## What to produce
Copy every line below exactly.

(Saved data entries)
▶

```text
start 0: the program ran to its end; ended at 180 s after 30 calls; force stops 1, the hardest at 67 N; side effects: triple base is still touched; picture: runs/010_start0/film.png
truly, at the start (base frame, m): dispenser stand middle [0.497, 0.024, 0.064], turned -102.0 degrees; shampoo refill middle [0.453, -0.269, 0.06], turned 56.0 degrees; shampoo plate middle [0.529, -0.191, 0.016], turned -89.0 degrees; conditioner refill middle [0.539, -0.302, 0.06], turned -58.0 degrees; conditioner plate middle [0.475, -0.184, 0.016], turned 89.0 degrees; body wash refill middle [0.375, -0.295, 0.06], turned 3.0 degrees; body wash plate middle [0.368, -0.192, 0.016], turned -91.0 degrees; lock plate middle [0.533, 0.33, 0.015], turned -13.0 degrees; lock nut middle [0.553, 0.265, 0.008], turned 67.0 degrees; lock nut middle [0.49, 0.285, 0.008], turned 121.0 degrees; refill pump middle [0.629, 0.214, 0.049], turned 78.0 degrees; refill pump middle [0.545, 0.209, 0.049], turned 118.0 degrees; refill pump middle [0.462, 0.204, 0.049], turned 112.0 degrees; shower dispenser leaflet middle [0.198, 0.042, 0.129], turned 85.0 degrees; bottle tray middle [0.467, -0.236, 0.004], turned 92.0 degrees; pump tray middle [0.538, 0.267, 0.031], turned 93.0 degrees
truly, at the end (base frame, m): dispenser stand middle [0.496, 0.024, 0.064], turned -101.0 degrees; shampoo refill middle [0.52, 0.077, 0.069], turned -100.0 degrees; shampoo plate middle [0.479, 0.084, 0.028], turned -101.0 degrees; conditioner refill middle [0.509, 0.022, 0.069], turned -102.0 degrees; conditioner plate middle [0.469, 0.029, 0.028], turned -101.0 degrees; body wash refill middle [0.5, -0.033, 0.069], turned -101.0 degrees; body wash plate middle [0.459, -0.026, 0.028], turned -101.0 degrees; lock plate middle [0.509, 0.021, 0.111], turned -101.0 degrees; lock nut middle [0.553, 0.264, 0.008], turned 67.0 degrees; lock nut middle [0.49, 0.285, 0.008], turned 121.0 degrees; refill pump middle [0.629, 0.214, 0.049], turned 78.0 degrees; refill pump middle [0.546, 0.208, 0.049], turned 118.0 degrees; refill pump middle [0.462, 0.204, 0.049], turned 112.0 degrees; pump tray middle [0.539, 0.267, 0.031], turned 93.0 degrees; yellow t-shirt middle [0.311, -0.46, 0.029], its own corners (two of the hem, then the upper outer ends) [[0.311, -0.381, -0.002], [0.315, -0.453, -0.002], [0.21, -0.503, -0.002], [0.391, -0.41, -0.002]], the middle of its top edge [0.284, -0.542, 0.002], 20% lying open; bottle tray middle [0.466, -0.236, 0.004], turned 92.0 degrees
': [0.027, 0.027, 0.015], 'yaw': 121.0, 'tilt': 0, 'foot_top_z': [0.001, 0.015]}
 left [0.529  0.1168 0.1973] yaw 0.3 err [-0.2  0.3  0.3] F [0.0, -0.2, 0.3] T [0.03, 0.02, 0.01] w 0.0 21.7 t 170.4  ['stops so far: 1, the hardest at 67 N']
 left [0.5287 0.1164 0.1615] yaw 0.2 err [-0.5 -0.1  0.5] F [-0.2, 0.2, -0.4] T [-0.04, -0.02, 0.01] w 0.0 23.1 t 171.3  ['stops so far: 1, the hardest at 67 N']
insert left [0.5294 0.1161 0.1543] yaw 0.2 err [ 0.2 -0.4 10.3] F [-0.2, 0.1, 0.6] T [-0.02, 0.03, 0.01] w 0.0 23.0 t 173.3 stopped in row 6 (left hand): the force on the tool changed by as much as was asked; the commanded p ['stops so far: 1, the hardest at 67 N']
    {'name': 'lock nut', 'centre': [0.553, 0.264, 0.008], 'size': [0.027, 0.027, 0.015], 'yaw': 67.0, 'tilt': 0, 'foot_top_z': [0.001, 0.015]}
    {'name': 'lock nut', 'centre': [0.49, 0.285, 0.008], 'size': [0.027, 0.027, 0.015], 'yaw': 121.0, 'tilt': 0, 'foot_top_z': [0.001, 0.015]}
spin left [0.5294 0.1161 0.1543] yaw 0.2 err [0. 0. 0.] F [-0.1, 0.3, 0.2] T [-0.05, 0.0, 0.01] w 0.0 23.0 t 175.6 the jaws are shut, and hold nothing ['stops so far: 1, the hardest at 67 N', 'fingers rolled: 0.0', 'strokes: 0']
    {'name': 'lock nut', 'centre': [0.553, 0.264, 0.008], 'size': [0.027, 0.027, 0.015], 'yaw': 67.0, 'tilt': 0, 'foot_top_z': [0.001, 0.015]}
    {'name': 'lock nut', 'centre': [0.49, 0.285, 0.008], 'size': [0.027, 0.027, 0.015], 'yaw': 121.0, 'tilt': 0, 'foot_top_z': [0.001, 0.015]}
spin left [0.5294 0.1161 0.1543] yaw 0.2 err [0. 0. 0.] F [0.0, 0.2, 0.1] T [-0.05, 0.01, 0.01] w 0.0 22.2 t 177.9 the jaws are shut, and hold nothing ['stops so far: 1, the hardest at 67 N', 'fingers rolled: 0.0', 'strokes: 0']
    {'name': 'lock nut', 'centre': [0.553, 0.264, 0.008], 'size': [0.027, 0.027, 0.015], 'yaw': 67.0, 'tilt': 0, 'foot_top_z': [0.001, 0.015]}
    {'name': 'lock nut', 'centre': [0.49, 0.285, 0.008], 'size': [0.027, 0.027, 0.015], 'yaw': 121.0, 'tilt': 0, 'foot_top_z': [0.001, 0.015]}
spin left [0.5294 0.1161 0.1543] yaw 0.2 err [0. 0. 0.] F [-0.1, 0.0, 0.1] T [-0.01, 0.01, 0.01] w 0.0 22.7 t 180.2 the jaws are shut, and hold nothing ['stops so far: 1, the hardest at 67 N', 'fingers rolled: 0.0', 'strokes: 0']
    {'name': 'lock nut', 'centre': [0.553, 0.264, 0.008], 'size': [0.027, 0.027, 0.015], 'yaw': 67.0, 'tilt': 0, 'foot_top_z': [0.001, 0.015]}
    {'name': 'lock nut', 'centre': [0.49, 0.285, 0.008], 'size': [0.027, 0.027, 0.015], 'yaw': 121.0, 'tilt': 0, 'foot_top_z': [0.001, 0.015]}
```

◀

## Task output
```text
start 0: the program ran to its end; ended at 180 s after 30 calls; force stops 1, the hardest at 67 N; side effects: triple base is still touched; picture: runs/010_start0/film.png
truly, at the start (base frame, m): dispenser stand middle [0.497, 0.024, 0.064], turned -102.0 degrees; shampoo refill middle [0.453, -0.269, 0.06], turned 56.0 degrees; shampoo plate middle [0.529, -0.191, 0.016], turned -89.0 degrees; conditioner refill middle [0.539, -0.302, 0.06], turned -58.0 degrees; conditioner plate middle [0.475, -0.184, 0.016], turned 89.0 degrees; body wash refill middle [0.375, -0.295, 0.06], turned 3.0 degrees; body wash plate middle [0.368, -0.192, 0.016], turned -91.0 degrees; lock plate middle [0.533, 0.33, 0.015], turned -13.0 degrees; lock nut middle [0.553, 0.265, 0.008], turned 67.0 degrees; lock nut middle [0.49, 0.285, 0.008], turned 121.0 degrees; refill pump middle [0.629, 0.214, 0.049], turned 78.0 degrees; refill pump middle [0.545, 0.209, 0.049], turned 118.0 degrees; refill pump middle [0.462, 0.204, 0.049], turned 112.0 degrees; shower dispenser leaflet middle [0.198, 0.042, 0.129], turned 85.0 degrees; bottle tray middle [0.467, -0.236, 0.004], turned 92.0 degrees; pump tray middle [0.538, 0.267, 0.031], turned 93.0 degrees
truly, at the end (base frame, m): dispenser stand middle [0.496, 0.024, 0.064], turned -101.0 degrees; shampoo refill middle [0.52, 0.077, 0.069], turned -100.0 degrees; shampoo plate middle [0.479, 0.084, 0.028], turned -101.0 degrees; conditioner refill middle [0.509, 0.022, 0.069], turned -102.0 degrees; conditioner plate middle [0.469, 0.029, 0.028], turned -101.0 degrees; body wash refill middle [0.5, -0.033, 0.069], turned -101.0 degrees; body wash plate middle [0.459, -0.026, 0.028], turned -101.0 degrees; lock plate middle [0.509, 0.021, 0.111], turned -101.0 degrees; lock nut middle [0.553, 0.264, 0.008], turned 67.0 degrees; lock nut middle [0.49, 0.285, 0.008], turned 121.0 degrees; refill pump middle [0.629, 0.214, 0.049], turned 78.0 degrees; refill pump middle [0.546, 0.208, 0.049], turned 118.0 degrees; refill pump middle [0.462, 0.204, 0.049], turned 112.0 degrees; pump tray middle [0.539, 0.267, 0.031], turned 93.0 degrees; yellow t-shirt middle [0.311, -0.46, 0.029], its own corners (two of the hem, then the upper outer ends) [[0.311, -0.381, -0.002], [0.315, -0.453, -0.002], [0.21, -0.503, -0.002], [0.391, -0.41, -0.002]], the middle of its top edge [0.284, -0.542, 0.002], 20% lying open; bottle tray middle [0.466, -0.236, 0.004], turned 92.0 degrees
': [0.027, 0.027, 0.015], 'yaw': 121.0, 'tilt': 0, 'foot_top_z': [0.001, 0.015]}
 left [0.529  0.1168 0.1973] yaw 0.3 err [-0.2  0.3  0.3] F [0.0, -0.2, 0.3] T [0.03, 0.02, 0.01] w 0.0 21.7 t 170.4  ['stops so far: 1, the hardest at 67 N']
 left [0.5287 0.1164 0.1615] yaw 0.2 err [-0.5 -0.1  0.5] F [-0.2, 0.2, -0.4] T [-0.04, -0.02, 0.01] w 0.0 23.1 t 171.3  ['stops so far: 1, the hardest at 67 N']
insert left [0.5294 0.1161 0.1543] yaw 0.2 err [ 0.2 -0.4 10.3] F [-0.2, 0.1, 0.6] T [-0.02, 0.03, 0.01] w 0.0 23.0 t 173.3 stopped in row 6 (left hand): the force on the tool changed by as much as was asked; the commanded p ['stops so far: 1, the hardest at 67 N']
    {'name': 'lock nut', 'centre': [0.553, 0.264, 0.008], 'size': [0.027, 0.027, 0.015], 'yaw': 67.0, 'tilt': 0, 'foot_top_z': [0.001, 0.015]}
    {'name': 'lock nut', 'centre': [0.49, 0.285, 0.008], 'size': [0.027, 0.027, 0.015], 'yaw': 121.0, 'tilt': 0, 'foot_top_z': [0.001, 0.015]}
spin left [0.5294 0.1161 0.1543] yaw 0.2 err [0. 0. 0.] F [-0.1, 0.3, 0.2] T [-0.05, 0.0, 0.01] w 0.0 23.0 t 175.6 the jaws are shut, and hold nothing ['stops so far: 1, the hardest at 67 N', 'fingers rolled: 0.0', 'strokes: 0']
    {'name': 'lock nut', 'centre': [0.553, 0.264, 0.008], 'size': [0.027, 0.027, 0.015], 'yaw': 67.0, 'tilt': 0, 'foot_top_z': [0.001, 0.015]}
    {'name': 'lock nut', 'centre': [0.49, 0.285, 0.008], 'size': [0.027, 0.027, 0.015], 'yaw': 121.0, 'tilt': 0, 'foot_top_z': [0.001, 0.015]}
spin left [0.5294 0.1161 0.1543] yaw 0.2 err [0. 0. 0.] F [0.0, 0.2, 0.1] T [-0.05, 0.01, 0.01] w 0.0 22.2 t 177.9 the jaws are shut, and hold nothing ['stops so far: 1, the hardest at 67 N', 'fingers rolled: 0.0', 'strokes: 0']
    {'name': 'lock nut', 'centre': [0.553, 0.264, 0.008], 'size': [0.027, 0.027, 0.015], 'yaw': 67.0, 'tilt': 0, 'foot_top_z': [0.001, 0.015]}
    {'name': 'lock nut', 'centre': [0.49, 0.285, 0.008], 'size': [0.027, 0.027, 0.015], 'yaw': 121.0, 'tilt': 0, 'foot_top_z': [0.001, 0.015]}
spin left [0.5294 0.1161 0.1543] yaw 0.2 err [0. 0. 0.] F [-0.1, 0.0, 0.1] T [-0.01, 0.01, 0.01] w 0.0 22.7 t 180.2 the jaws are shut, and hold nothing ['stops so far: 1, the hardest at 67 N', 'fingers rolled: 0.0', 'strokes: 0']
    {'name': 'lock nut', 'centre': [0.553, 0.264, 0.008], 'size': [0.027, 0.027, 0.015], 'yaw': 67.0, 'tilt': 0, 'foot_top_z': [0.001, 0.015]}
    {'name': 'lock nut', 'centre': [0.49, 0.285, 0.008], 'size': [0.027, 0.027, 0.015], 'yaw': 121.0, 'tilt': 0, 'foot_top_z': [0.001, 0.015]}
```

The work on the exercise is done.